Le premier est la montée en puissance des petits partis. Les électeurs trouvent plus facile de passer des conservateurs ou du parti travailliste à ces partis que de passer directement d’un parti à l’autre. Mais une fois qu’ils ont fait le saut vers les libéraux-démocrates, un indépendant, les Verts ou le Parti réformiste, ils sont plus disposés à changer de parti que celui dont ils ont quitté le parti à l’origine. C’est en partie pour cette raison que les bastions travaillistes sont devenus bleus en 2019 : les électeurs ont d’abord quitté le parti travailliste pour l’UKIP, puis ils sont passés aux conservateurs.

La deuxième crise est la crise financière mondiale de 2008. La performance économique du Royaume-Uni ne s’est jamais remise de ce coup dur, même si d’autres facteurs, comme l’austérité, le Brexit, la pandémie et l’invasion de l’Ukraine, ont également joué un rôle. Cela signifie moins d’argent, donc moins de revenus disponibles et moins de recettes fiscales. Cela signifie que les électeurs sont plus pauvres et que la sphère publique doit faire plus avec moins. Cela rend les électeurs mécontents, et ils ont alors plus d’options qu’ils sont prêts à envisager en réponse. Tout cela signifie des majorités plus importantes et des fluctuations plus importantes dans la fortune politique des partis respectifs.
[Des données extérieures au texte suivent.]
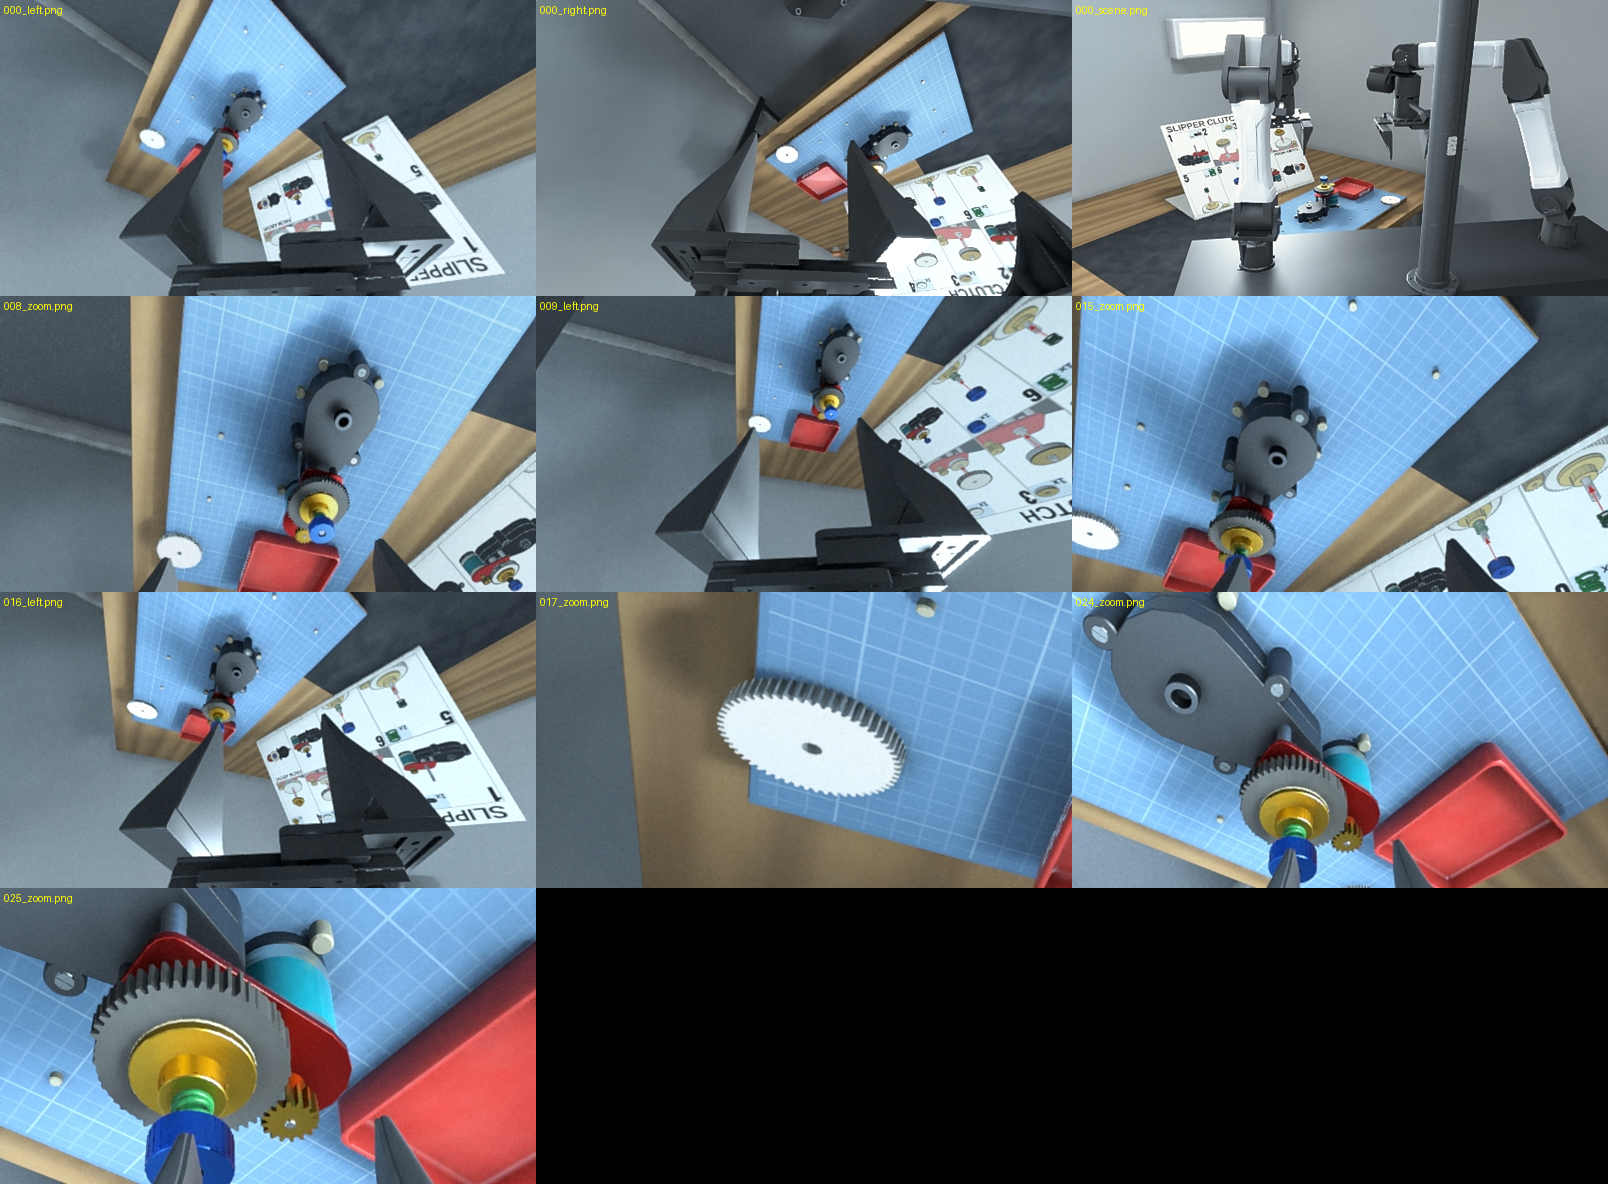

Tout cela suggère que le parti travailliste a raison de craindre – et les conservateurs ont raison d’espérer – que si Starmer rencontre des difficultés et que les conservateurs font les bons choix, ils pourront bientôt gagner à nouveau. Mais les conservateurs doivent être conscients qu’une volatilité accrue signifie également que si le parti travailliste parvient au pouvoir et qu’il prend les mauvaises décisions, les prochaines élections pourraient être encore pires.